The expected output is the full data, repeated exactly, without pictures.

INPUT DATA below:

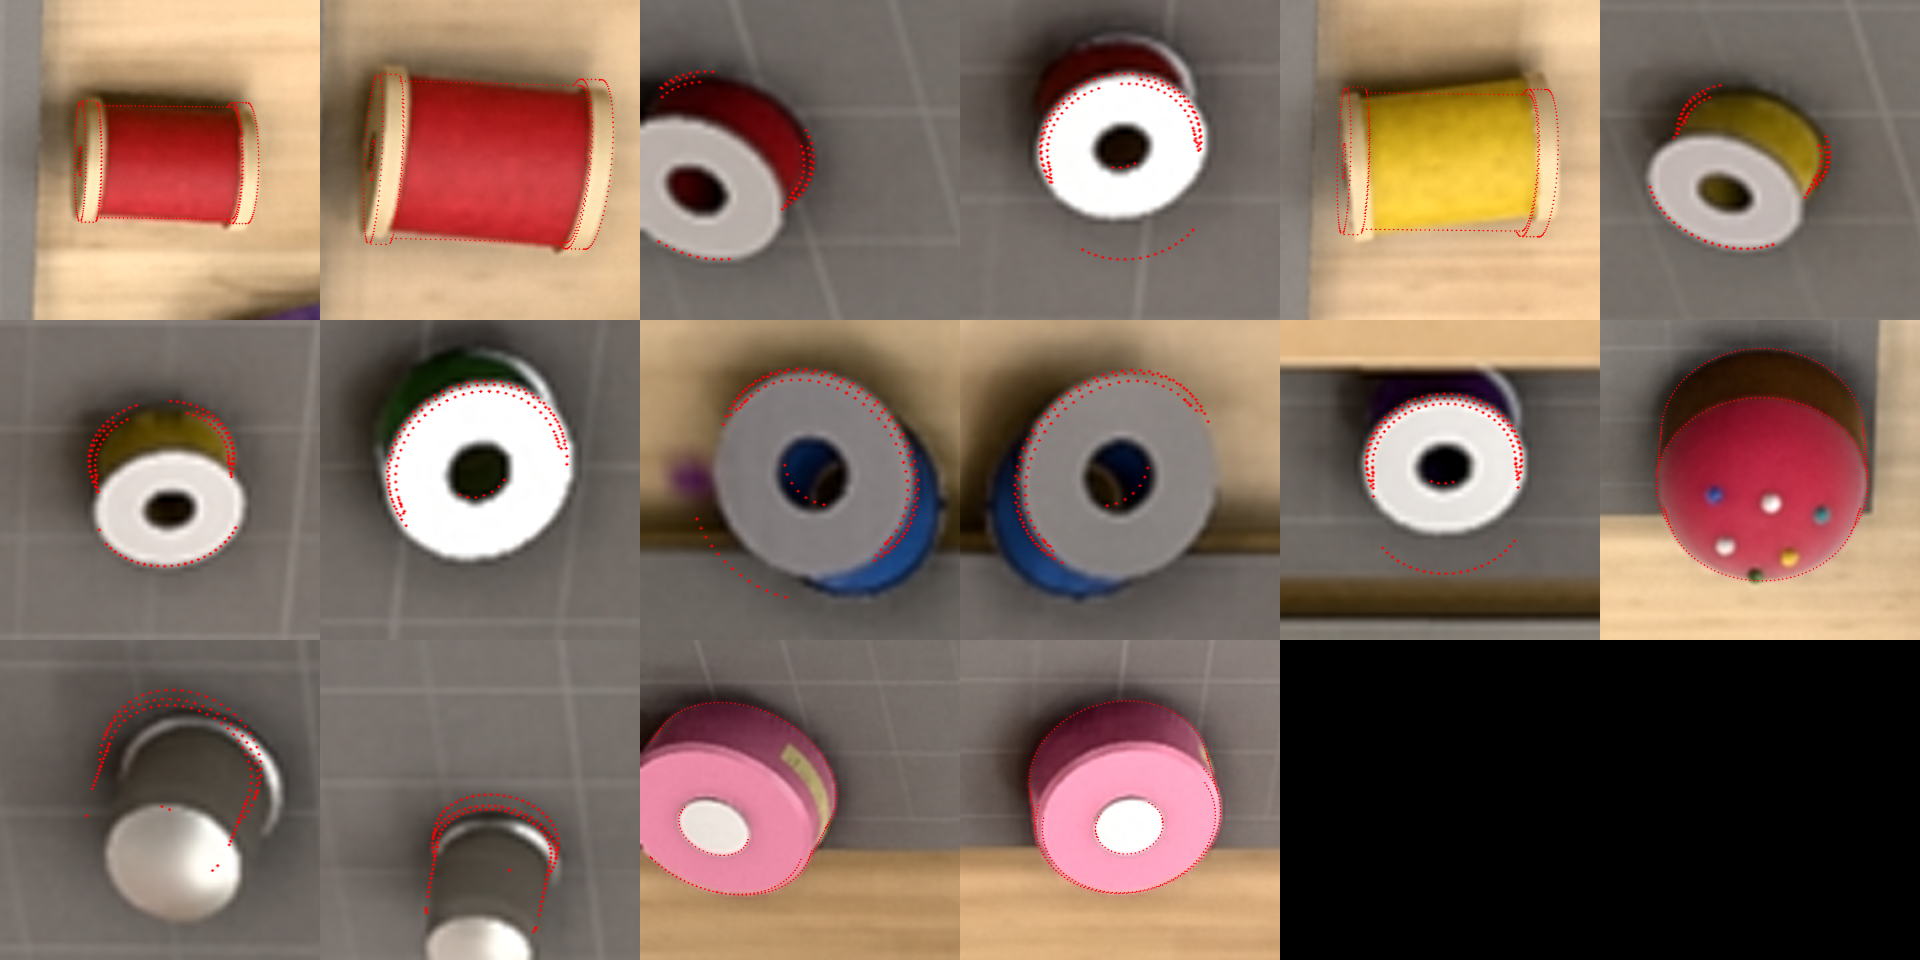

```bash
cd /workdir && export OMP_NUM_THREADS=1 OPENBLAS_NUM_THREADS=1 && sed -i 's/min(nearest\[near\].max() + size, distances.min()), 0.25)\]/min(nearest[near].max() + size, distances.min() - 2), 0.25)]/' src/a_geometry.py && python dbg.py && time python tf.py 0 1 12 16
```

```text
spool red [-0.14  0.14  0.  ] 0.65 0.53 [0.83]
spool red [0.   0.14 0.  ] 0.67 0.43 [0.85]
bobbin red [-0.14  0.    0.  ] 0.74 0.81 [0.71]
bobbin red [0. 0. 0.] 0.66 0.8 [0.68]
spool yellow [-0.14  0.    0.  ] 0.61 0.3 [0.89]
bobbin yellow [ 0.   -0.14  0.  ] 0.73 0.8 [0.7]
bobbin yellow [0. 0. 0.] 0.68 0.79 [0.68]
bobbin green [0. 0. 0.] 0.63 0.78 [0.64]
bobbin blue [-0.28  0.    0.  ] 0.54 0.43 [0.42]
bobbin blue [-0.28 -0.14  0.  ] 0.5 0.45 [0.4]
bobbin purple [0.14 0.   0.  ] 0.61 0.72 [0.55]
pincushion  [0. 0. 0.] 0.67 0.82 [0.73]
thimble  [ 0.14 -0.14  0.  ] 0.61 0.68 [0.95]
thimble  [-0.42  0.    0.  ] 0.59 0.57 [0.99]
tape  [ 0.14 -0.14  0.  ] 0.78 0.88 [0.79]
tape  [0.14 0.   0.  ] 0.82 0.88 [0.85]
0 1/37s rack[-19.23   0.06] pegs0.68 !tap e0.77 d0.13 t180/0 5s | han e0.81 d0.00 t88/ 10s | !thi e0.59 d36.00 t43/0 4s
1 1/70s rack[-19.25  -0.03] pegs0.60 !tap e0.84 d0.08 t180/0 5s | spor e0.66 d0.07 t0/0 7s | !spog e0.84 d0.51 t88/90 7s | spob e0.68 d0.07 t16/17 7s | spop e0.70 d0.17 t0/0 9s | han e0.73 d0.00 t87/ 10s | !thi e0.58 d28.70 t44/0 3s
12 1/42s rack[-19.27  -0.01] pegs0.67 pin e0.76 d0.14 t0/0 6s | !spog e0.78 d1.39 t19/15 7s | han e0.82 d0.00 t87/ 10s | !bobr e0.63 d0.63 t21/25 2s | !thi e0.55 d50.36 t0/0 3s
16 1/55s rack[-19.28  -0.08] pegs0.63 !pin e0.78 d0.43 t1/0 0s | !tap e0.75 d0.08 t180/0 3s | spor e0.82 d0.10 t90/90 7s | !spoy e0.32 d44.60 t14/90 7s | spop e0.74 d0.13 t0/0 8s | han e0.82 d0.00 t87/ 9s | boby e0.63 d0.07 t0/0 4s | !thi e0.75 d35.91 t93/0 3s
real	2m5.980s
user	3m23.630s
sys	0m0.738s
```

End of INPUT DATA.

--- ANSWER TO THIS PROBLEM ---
```bash
cd /workdir && export OMP_NUM_THREADS=1 OPENBLAS_NUM_THREADS=1 && sed -i 's/min(nearest\[near\].max() + size, distances.min()), 0.25)\]/min(nearest[near].max() + size, distances.min() - 2), 0.25)]/' src/a_geometry.py && python dbg.py && time python tf.py 0 1 12 16
```

```text
spool red [-0.14  0.14  0.  ] 0.65 0.53 [0.83]
spool red [0.   0.14 0.  ] 0.67 0.43 [0.85]
bobbin red [-0.14  0.    0.  ] 0.74 0.81 [0.71]
bobbin red [0. 0. 0.] 0.66 0.8 [0.68]
spool yellow [-0.14  0.    0.  ] 0.61 0.3 [0.89]
bobbin yellow [ 0.   -0.14  0.  ] 0.73 0.8 [0.7]
bobbin yellow [0. 0. 0.] 0.68 0.79 [0.68]
bobbin green [0. 0. 0.] 0.63 0.78 [0.64]
bobbin blue [-0.28  0.    0.  ] 0.54 0.43 [0.42]
bobbin blue [-0.28 -0.14  0.  ] 0.5 0.45 [0.4]
bobbin purple [0.14 0.   0.  ] 0.61 0.72 [0.55]
pincushion  [0. 0. 0.] 0.67 0.82 [0.73]
thimble  [ 0.14 -0.14  0.  ] 0.61 0.68 [0.95]
thimble  [-0.42  0.    0.  ] 0.59 0.57 [0.99]
tape  [ 0.14 -0.14  0.  ] 0.78 0.88 [0.79]
tape  [0.14 0.   0.  ] 0.82 0.88 [0.85]
0 1/37s rack[-19.23   0.06] pegs0.68 !tap e0.77 d0.13 t180/0 5s | han e0.81 d0.00 t88/ 10s | !thi e0.59 d36.00 t43/0 4s
1 1/70s rack[-19.25  -0.03] pegs0.60 !tap e0.84 d0.08 t180/0 5s | spor e0.66 d0.07 t0/0 7s | !spog e0.84 d0.51 t88/90 7s | spob e0.68 d0.07 t16/17 7s | spop e0.70 d0.17 t0/0 9s | han e0.73 d0.00 t87/ 10s | !thi e0.58 d28.70 t44/0 3s
12 1/42s rack[-19.27  -0.01] pegs0.67 pin e0.76 d0.14 t0/0 6s | !spog e0.78 d1.39 t19/15 7s | han e0.82 d0.00 t87/ 10s | !bobr e0.63 d0.63 t21/25 2s | !thi e0.55 d50.36 t0/0 3s
16 1/55s rack[-19.28  -0.08] pegs0.63 !pin e0.78 d0.43 t1/0 0s | !tap e0.75 d0.08 t180/0 3s | spor e0.82 d0.10 t90/90 7s | !spoy e0.32 d44.60 t14/90 7s | spop e0.74 d0.13 t0/0 8s | han e0.82 d0.00 t87/ 9s | boby e0.63 d0.07 t0/0 4s | !thi e0.75 d35.91 t93/0 3s
real	2m5.980s
user	3m23.630s
sys	0m0.738s
```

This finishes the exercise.